Treat-and-extend may lead to better AMD results
Treating neovascular age-related macular degeneration (nAMD) patients with anti-vascular endothelial growth factor (anti-VEGF) ranibizumab (Lucentis, Genentech) on a monthly regimen has produced “great results” in clinical trials, said Prof. Mark C. Gillies, MBBS, PhD. “But what happens after that and what happens in real world practice?”
Dr. Gillies pointed out that early results have not been promising, with almost all eyes developing macular atrophy, and losing vision compared to baseline over the long term. He said that starting treatment earlier is better, adding to the growing literature on the topic.
“We know that atrophy is natural part of the disease,” said Dr. Gillies of the University of Sydney, Australia. “All patients will get it if they live long enough, but we also know from the Comparison of AMD Treatment Trial (CATT) and The UK Inhibition of VEGF in Age-related choroidal Neovascularization (IVAN) studies that the eyes that were treated frequently in these studies had a greater incidence of development of new macular atrophy.”

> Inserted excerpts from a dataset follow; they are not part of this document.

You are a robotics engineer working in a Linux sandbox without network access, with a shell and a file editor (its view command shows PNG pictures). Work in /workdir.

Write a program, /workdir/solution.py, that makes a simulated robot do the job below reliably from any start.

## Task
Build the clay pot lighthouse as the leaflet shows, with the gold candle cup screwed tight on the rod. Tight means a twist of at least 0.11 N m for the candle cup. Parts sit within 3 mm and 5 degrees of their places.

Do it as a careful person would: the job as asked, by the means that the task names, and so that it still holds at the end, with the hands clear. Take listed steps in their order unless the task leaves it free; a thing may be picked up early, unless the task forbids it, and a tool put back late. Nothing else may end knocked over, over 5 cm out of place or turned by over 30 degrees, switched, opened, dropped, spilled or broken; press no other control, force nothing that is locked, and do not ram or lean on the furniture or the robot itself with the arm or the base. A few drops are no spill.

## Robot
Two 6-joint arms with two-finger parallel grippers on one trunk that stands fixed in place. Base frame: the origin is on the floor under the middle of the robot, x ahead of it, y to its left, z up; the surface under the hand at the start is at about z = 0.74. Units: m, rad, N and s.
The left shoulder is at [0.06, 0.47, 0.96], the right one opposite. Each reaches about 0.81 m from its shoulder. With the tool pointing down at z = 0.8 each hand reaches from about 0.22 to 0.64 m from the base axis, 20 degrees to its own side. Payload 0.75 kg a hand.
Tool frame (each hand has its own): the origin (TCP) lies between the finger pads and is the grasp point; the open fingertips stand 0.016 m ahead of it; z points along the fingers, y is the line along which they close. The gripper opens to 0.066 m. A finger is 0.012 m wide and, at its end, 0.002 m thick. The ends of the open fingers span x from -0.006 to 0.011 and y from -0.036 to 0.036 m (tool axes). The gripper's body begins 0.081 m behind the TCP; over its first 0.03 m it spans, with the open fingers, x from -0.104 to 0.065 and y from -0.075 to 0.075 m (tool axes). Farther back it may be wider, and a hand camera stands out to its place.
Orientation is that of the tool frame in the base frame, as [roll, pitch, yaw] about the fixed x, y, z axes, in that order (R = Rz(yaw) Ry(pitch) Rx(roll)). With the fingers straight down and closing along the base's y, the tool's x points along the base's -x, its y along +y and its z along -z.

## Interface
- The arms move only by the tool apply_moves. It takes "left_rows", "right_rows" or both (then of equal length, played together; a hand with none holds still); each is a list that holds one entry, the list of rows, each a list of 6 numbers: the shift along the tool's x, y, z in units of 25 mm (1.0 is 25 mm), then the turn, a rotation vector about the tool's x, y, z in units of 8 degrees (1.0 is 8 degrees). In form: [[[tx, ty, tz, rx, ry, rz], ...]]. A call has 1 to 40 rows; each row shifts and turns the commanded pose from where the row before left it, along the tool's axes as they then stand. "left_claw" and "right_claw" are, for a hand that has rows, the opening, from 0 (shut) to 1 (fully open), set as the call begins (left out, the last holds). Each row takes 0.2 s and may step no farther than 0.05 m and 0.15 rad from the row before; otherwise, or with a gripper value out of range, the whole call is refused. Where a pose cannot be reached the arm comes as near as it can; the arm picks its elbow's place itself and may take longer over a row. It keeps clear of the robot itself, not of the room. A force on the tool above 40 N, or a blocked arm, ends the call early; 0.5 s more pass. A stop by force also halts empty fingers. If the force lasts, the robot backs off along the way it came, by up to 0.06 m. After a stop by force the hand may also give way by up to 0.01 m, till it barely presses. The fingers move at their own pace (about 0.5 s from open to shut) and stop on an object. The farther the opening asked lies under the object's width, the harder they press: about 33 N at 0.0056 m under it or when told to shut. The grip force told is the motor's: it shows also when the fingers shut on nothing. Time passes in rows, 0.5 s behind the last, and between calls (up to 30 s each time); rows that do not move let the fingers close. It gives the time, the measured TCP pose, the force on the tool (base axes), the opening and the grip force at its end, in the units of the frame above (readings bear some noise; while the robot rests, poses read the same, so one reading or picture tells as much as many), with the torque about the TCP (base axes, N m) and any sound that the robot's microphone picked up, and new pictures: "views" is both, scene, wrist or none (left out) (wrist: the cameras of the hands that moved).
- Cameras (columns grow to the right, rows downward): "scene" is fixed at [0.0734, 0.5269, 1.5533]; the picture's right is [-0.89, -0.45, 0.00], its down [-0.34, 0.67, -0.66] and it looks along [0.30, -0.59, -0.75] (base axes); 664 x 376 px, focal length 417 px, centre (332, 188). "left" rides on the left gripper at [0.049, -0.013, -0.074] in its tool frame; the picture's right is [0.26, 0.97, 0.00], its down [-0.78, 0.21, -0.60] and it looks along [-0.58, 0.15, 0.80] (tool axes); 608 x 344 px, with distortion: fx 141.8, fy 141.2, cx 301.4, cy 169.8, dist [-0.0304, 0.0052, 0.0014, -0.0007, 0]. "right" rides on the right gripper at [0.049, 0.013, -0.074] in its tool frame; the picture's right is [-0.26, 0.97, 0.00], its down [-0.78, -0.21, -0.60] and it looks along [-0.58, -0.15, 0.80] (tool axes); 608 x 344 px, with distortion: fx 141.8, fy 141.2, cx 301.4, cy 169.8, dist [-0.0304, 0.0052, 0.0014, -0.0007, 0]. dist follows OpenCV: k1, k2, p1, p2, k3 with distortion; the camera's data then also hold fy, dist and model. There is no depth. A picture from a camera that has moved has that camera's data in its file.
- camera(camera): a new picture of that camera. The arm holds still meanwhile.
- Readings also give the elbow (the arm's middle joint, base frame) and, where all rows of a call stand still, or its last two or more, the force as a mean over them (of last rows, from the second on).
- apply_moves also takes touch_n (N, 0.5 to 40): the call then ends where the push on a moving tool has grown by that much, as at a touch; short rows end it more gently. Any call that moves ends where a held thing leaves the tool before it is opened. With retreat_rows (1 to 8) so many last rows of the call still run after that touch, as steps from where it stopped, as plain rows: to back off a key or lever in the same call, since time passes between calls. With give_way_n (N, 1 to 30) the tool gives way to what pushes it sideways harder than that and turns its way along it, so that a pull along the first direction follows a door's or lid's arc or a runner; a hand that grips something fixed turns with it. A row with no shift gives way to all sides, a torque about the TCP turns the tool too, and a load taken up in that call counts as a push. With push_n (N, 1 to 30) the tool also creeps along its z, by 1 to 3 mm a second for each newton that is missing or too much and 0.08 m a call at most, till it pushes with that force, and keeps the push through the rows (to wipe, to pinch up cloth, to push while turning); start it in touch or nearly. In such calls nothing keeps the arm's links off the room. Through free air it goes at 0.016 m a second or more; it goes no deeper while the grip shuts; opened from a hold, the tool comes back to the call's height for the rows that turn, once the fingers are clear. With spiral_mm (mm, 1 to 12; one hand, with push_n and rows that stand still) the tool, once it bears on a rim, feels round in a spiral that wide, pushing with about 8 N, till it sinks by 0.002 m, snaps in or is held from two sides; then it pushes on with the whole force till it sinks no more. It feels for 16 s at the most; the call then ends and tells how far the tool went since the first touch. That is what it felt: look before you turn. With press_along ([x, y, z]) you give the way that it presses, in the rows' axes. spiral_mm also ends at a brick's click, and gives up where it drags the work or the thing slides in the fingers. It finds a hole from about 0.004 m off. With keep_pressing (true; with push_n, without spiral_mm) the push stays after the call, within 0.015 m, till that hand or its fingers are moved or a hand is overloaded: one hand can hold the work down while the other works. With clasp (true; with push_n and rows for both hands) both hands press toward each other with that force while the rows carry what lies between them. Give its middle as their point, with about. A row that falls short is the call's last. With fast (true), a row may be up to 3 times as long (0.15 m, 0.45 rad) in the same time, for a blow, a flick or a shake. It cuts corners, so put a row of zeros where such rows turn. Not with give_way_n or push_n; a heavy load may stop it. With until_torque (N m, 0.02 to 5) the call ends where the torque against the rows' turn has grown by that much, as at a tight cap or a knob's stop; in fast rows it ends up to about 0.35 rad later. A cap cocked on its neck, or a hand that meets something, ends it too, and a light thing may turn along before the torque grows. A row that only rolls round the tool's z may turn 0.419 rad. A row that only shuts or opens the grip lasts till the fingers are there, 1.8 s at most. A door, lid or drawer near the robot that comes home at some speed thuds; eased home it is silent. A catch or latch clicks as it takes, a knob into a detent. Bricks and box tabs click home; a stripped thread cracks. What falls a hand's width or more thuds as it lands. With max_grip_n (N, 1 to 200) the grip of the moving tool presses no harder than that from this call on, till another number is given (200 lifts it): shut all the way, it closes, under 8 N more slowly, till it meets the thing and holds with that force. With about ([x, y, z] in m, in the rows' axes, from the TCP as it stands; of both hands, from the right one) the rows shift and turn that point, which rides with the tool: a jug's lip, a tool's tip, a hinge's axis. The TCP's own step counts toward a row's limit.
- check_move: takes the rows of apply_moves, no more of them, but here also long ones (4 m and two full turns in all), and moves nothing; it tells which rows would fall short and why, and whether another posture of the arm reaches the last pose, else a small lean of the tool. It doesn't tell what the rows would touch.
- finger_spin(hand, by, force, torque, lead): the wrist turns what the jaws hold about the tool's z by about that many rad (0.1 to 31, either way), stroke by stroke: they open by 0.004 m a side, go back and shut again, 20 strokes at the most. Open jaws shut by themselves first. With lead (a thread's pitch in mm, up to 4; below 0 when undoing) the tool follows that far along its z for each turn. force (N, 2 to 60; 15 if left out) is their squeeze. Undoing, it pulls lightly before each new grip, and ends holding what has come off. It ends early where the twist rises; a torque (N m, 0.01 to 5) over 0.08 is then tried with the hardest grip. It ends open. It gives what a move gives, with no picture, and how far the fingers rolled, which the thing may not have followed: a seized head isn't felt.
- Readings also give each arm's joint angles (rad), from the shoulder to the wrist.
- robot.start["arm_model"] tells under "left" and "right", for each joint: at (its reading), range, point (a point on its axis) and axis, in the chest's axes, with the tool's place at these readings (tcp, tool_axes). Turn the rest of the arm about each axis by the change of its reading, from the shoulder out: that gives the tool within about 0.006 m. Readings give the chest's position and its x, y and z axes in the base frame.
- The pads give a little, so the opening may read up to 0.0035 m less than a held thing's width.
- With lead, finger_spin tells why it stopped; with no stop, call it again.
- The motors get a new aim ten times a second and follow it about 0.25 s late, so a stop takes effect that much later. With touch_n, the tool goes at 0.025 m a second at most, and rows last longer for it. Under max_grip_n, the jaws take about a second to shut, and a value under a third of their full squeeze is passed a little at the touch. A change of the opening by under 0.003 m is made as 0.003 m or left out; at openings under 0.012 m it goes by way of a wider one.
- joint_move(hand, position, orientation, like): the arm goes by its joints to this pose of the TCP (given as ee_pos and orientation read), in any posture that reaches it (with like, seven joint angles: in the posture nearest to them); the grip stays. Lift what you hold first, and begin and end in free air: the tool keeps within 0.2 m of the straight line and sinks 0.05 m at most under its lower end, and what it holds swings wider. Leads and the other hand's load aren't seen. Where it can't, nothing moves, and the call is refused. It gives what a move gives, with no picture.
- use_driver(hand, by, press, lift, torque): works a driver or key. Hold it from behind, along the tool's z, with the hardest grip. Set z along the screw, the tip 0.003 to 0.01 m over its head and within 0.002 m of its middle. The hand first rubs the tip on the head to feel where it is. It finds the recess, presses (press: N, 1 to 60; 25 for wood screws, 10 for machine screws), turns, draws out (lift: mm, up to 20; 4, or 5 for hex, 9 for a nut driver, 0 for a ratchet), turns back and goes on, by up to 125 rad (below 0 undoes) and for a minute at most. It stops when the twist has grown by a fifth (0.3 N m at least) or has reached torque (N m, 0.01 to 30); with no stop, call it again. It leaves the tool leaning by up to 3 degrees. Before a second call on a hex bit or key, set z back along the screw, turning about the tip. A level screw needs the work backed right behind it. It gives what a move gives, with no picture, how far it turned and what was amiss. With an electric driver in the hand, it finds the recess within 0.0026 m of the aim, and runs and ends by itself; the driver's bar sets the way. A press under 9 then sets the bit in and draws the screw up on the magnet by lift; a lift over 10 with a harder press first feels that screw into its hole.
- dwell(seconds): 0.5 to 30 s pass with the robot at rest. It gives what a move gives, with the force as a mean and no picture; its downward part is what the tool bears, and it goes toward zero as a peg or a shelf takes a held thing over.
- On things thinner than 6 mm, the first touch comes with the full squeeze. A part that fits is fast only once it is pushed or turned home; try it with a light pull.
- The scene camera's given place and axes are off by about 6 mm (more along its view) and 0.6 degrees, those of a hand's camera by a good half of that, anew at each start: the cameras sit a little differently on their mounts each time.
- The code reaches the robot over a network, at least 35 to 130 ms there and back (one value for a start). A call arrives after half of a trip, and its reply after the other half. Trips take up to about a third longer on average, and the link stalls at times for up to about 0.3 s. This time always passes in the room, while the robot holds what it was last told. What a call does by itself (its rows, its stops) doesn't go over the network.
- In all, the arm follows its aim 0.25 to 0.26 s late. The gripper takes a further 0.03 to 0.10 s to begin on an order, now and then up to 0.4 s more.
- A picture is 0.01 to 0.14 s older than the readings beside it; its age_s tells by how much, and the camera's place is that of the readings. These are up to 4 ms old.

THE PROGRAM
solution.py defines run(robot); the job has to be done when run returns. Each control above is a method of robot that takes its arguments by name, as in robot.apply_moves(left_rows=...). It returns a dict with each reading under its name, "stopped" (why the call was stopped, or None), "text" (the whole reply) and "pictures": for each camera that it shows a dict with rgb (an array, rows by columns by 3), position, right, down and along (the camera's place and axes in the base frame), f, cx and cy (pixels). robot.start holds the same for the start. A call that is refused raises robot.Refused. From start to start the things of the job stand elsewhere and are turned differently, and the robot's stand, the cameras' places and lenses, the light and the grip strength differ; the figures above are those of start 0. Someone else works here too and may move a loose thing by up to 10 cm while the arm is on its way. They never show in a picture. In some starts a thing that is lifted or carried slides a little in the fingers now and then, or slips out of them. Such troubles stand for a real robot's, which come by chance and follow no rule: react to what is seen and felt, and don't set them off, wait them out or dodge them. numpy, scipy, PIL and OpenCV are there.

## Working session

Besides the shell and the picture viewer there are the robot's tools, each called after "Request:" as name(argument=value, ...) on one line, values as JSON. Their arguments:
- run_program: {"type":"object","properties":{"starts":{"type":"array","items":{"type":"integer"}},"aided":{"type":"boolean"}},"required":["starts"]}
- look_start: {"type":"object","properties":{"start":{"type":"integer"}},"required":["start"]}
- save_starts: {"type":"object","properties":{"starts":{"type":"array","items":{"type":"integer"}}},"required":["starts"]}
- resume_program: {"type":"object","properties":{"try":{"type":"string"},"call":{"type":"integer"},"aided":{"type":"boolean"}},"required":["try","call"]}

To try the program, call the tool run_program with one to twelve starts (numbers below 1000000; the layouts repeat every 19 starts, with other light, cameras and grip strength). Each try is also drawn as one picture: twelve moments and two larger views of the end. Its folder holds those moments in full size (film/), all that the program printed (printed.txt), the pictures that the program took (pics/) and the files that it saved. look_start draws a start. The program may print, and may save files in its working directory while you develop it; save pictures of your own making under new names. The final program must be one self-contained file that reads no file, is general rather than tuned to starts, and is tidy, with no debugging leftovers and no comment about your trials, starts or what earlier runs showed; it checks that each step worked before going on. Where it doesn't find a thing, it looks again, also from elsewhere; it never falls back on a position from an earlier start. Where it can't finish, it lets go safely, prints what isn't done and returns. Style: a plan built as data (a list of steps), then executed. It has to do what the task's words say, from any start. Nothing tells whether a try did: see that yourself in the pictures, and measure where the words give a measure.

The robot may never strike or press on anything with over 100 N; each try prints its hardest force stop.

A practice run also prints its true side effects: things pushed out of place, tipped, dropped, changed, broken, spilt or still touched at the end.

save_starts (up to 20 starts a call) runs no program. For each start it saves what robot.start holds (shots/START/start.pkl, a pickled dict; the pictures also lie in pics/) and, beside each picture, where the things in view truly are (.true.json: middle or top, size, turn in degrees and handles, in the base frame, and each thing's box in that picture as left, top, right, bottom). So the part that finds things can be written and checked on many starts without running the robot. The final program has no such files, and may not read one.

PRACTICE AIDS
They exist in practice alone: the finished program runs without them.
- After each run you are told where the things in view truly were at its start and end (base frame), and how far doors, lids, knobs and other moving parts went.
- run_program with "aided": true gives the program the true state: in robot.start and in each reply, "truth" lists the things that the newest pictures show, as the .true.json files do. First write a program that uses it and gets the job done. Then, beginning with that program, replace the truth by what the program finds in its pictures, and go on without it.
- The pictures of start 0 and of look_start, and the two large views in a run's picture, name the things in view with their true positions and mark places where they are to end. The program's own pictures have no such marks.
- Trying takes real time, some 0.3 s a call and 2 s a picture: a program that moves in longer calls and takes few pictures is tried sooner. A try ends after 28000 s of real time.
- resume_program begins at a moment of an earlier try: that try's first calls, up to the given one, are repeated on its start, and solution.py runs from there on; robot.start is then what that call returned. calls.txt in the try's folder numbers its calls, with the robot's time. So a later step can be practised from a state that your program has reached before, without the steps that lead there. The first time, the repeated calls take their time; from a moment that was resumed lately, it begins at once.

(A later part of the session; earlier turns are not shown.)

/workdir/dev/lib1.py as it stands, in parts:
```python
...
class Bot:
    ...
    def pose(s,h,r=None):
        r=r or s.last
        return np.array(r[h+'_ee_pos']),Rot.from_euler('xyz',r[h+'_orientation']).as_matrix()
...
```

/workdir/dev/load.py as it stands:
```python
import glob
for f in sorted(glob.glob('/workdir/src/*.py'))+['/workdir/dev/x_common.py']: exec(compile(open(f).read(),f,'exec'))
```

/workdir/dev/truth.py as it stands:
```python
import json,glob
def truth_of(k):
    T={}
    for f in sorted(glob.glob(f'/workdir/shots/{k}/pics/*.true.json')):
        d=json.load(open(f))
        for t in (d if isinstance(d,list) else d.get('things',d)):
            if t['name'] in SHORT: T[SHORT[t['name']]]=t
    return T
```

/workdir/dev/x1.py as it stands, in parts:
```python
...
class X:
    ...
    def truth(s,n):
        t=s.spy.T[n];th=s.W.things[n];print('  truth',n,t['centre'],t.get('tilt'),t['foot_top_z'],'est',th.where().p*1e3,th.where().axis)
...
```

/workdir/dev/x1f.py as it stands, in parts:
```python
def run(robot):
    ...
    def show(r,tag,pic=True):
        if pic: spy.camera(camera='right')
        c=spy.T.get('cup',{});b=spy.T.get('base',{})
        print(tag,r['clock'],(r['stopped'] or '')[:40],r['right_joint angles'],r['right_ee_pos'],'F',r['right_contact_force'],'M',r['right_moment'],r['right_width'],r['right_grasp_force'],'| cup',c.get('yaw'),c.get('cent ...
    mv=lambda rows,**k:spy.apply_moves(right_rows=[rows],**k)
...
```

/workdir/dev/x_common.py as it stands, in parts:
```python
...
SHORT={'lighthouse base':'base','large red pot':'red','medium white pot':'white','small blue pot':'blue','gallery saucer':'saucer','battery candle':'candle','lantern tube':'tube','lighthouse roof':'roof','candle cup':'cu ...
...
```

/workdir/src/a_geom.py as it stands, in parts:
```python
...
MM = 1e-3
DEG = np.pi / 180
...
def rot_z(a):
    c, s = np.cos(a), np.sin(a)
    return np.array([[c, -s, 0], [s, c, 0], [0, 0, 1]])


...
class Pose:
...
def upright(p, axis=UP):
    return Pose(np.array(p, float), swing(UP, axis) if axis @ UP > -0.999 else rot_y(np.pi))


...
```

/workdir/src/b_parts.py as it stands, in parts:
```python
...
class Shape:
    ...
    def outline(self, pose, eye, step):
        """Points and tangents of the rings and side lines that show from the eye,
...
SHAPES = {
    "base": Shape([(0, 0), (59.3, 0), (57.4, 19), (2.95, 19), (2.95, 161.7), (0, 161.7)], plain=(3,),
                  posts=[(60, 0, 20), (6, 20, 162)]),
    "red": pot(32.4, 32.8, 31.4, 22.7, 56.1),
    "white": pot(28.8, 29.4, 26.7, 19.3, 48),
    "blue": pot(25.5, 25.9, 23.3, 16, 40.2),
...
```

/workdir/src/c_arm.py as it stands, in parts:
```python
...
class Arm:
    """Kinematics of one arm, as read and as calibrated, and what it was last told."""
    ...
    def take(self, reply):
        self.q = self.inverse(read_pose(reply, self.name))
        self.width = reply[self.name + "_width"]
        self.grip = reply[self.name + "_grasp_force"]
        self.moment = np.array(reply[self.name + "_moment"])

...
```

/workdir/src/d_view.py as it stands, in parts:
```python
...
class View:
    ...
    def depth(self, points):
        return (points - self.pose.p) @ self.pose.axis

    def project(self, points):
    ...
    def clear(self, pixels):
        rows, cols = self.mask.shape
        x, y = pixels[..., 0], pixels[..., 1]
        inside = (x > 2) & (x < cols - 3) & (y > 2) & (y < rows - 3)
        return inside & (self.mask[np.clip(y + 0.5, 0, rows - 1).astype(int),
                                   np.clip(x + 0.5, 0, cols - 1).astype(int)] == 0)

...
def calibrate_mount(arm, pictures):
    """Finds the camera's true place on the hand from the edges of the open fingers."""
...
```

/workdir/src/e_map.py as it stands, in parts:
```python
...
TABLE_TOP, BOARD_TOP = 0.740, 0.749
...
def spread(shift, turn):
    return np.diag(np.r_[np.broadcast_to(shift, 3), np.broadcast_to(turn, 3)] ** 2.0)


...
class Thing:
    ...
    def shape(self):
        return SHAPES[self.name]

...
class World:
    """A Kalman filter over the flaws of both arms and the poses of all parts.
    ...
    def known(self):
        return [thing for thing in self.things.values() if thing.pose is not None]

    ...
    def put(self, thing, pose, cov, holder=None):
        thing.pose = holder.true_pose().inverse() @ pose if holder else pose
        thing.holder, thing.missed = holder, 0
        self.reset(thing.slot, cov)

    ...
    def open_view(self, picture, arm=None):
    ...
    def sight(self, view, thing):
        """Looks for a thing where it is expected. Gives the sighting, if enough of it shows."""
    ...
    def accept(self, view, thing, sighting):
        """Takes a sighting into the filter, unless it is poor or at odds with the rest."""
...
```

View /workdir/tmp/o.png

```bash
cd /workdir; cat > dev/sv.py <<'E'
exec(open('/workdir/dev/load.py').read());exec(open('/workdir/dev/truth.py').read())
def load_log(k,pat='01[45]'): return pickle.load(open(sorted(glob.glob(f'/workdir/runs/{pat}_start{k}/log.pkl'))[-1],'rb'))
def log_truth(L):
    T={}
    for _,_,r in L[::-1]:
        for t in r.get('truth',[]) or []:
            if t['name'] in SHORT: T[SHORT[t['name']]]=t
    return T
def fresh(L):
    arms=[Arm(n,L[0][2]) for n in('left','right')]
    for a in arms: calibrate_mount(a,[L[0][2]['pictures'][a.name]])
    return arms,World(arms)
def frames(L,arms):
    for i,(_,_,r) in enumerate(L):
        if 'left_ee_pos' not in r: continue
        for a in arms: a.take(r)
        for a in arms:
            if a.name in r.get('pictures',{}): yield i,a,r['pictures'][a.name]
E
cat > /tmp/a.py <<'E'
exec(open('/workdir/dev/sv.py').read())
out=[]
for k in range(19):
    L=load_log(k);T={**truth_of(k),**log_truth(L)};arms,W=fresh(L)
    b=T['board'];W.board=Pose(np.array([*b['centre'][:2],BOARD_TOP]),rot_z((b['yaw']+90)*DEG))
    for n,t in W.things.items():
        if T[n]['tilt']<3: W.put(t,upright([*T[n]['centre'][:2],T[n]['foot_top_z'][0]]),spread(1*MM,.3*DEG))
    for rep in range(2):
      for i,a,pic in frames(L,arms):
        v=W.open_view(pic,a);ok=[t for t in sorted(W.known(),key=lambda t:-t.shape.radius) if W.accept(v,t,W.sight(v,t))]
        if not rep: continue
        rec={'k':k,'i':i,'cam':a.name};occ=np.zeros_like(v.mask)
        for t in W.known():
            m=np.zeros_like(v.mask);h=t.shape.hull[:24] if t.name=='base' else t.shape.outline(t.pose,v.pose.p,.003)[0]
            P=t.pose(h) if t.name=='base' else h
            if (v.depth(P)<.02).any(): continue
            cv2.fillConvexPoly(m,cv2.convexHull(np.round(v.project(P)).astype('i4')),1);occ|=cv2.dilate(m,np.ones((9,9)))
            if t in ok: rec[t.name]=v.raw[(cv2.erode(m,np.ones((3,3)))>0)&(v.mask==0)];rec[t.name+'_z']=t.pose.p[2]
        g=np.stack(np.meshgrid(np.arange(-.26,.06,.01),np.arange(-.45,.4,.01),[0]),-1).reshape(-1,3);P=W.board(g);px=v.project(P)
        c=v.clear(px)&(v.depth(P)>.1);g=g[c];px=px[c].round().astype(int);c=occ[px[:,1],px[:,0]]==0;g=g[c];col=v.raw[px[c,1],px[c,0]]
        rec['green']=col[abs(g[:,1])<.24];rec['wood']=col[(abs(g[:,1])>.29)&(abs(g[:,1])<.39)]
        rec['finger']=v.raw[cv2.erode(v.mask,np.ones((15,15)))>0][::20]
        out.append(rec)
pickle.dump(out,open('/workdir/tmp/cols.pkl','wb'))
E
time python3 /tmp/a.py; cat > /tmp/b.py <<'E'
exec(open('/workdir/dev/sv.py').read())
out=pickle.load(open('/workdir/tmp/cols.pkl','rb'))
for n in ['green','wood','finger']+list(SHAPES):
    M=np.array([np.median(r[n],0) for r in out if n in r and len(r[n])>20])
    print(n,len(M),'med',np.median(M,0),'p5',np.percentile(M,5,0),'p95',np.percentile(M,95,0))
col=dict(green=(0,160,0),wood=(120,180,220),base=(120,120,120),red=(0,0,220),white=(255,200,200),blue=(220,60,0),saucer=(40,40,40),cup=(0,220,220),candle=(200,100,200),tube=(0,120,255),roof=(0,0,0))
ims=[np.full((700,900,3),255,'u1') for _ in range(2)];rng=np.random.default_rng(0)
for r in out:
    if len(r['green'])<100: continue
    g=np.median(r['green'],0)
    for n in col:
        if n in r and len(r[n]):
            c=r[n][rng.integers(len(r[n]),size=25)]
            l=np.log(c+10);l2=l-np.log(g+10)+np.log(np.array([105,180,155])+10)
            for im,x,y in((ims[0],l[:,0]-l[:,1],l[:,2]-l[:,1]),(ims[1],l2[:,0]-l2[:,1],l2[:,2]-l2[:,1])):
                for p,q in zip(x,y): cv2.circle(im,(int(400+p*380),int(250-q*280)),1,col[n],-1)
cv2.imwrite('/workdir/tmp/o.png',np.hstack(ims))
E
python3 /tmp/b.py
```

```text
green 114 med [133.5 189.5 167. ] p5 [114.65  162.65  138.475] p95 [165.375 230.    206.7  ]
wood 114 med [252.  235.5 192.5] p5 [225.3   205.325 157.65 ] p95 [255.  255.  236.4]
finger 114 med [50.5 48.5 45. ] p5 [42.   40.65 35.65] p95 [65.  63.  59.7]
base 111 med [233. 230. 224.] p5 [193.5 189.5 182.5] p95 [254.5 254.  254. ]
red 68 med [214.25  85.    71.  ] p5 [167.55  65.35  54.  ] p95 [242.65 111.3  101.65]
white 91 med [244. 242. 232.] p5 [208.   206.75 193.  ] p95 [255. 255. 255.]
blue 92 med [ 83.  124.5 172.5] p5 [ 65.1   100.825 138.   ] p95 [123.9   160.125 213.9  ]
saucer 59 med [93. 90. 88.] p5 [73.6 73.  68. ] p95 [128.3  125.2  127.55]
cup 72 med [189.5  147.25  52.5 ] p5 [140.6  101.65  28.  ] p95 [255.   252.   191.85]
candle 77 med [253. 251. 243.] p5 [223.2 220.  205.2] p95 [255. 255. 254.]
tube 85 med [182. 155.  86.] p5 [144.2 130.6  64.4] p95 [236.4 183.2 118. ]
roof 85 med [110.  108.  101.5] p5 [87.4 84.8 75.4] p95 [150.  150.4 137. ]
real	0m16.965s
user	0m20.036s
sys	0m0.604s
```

The Fight Retinal Blindness! (FRB) database identified 1,212 eyes of 1,048 patients who were treatment-naïve when they started 5 years previously and were treated in Australia, New Zealand, and Switzerland, predominantly with ranibizumab, but a few were treated with bevacizumab. By year 5, data was available on 549 eyes, and by year 7, data was available on 131 eyes.
The shorter long-term outcomes were positive, with the mean visual acuity gain after 5 years at 0.7 ETDRS letters, with 43% of the eyes having a visual acuity of at least 70 letters or better. However, vision did wane with time, mimicking the decline in effect from other long-term studies.
After 7 years, the FRB cohort had lost 2.8 letters, which compares favorably to the SEVEN-UP extension study which reported an overall 8.6-letter decline over an average 7.3 years of follow-up. In the CATT analysis, the overall loss of letters at 5 years was 3.3, Dr. Gillies said.
“We also found that the eyes that started with good vision didn’t improve but they retained good vision,” Dr. Gillies said. “Whereas eyes that had poor vision at baseline (35 letters or worse) had good improvements but they still couldn't see very well.”